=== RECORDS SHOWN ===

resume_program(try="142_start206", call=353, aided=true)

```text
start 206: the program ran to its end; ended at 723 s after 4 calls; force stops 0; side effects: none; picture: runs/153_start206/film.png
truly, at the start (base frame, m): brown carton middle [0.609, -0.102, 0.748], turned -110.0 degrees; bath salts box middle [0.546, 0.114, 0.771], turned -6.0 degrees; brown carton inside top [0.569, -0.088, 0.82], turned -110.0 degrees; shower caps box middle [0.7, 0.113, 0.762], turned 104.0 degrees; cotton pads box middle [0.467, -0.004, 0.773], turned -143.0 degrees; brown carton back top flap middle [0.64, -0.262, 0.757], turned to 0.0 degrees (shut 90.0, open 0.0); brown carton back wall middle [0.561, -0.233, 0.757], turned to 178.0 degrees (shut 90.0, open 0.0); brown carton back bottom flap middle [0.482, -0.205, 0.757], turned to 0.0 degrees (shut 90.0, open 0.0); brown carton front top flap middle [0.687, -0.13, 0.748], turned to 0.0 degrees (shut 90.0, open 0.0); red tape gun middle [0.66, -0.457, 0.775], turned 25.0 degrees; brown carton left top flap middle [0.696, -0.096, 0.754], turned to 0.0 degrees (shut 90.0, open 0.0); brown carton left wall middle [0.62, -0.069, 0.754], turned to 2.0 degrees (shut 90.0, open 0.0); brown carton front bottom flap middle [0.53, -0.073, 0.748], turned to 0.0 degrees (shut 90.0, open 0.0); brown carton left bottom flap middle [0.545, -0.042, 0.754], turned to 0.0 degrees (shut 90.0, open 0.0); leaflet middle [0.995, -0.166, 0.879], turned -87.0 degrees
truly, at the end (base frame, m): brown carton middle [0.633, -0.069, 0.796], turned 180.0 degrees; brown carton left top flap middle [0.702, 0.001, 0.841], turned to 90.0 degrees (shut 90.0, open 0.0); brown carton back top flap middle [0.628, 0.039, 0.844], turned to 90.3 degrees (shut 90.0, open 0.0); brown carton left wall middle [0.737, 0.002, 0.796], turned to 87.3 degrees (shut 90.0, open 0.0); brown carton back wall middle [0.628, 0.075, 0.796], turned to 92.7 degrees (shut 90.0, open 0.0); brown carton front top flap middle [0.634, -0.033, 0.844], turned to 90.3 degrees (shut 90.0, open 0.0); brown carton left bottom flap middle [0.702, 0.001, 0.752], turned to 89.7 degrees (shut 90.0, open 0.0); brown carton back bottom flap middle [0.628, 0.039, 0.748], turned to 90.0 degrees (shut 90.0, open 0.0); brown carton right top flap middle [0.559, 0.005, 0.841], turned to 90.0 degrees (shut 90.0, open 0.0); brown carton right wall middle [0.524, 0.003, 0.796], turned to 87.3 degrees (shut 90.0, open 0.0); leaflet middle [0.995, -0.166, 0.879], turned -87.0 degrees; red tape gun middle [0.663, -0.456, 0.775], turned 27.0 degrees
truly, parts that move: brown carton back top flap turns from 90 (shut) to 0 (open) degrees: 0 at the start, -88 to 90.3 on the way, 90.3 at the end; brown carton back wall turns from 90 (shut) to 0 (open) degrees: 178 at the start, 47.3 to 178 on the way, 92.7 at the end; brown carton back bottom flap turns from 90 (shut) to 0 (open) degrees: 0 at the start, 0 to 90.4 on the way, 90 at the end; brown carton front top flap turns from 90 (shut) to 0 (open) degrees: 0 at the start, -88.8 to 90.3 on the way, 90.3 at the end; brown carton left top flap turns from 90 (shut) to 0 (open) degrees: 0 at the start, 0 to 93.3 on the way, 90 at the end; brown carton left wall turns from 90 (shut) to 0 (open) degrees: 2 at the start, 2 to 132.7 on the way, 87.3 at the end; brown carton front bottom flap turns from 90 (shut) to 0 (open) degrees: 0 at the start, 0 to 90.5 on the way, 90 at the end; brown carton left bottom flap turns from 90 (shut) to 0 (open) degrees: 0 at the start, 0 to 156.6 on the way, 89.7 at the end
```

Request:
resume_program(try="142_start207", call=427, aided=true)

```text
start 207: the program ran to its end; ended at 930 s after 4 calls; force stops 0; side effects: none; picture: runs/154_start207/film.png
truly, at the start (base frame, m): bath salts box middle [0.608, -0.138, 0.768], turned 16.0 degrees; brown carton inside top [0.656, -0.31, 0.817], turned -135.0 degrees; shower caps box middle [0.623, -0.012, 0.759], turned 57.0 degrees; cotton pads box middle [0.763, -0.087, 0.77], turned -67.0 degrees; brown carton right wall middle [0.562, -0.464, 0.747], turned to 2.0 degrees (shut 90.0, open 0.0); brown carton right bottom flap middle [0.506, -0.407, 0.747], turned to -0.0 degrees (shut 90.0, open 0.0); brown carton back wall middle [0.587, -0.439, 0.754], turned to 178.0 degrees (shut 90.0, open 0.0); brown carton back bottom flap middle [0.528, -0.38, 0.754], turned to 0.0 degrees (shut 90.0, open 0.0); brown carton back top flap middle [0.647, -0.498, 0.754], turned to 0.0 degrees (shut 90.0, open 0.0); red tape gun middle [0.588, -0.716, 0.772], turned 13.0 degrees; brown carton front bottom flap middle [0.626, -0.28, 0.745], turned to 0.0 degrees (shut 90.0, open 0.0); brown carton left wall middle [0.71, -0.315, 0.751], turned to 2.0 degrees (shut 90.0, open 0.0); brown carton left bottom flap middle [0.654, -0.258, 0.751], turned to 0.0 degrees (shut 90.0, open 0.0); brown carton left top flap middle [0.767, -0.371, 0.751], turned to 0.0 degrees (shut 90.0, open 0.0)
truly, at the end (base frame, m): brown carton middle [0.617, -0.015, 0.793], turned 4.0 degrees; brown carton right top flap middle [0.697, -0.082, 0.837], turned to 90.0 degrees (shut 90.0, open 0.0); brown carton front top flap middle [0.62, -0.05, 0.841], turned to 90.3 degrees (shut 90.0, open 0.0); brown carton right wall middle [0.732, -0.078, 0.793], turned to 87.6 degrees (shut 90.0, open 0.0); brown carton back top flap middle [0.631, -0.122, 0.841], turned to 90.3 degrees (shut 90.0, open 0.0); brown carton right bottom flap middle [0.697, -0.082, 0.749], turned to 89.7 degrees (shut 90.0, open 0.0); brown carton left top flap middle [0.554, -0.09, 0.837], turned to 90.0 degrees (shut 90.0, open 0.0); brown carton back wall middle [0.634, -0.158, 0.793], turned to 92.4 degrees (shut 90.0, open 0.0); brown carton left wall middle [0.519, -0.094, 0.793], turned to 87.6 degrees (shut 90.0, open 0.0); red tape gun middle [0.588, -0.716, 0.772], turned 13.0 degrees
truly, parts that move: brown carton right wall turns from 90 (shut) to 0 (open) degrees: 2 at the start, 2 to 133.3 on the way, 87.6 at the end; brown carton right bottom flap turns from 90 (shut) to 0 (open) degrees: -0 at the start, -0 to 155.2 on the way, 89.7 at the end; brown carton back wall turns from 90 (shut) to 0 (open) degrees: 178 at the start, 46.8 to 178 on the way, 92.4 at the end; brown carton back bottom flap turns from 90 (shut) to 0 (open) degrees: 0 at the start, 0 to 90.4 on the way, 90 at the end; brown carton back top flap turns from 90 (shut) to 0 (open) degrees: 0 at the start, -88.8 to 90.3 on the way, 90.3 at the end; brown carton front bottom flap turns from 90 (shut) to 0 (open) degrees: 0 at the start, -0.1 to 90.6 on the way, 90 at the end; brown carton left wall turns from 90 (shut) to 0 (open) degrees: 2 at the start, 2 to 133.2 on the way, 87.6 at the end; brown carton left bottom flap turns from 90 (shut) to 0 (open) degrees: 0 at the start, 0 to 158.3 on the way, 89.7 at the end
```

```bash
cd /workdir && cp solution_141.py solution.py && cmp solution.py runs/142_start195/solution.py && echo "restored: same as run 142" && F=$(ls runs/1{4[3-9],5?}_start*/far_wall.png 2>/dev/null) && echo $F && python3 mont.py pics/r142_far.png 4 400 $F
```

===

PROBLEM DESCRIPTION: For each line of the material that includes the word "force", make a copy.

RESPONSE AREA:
start 206: the program ran to its end; ended at 723 s after 4 calls; force stops 0; side effects: none; picture: runs/153_start206/film.png
start 207: the program ran to its end; ended at 930 s after 4 calls; force stops 0; side effects: none; picture: runs/154_start207/film.png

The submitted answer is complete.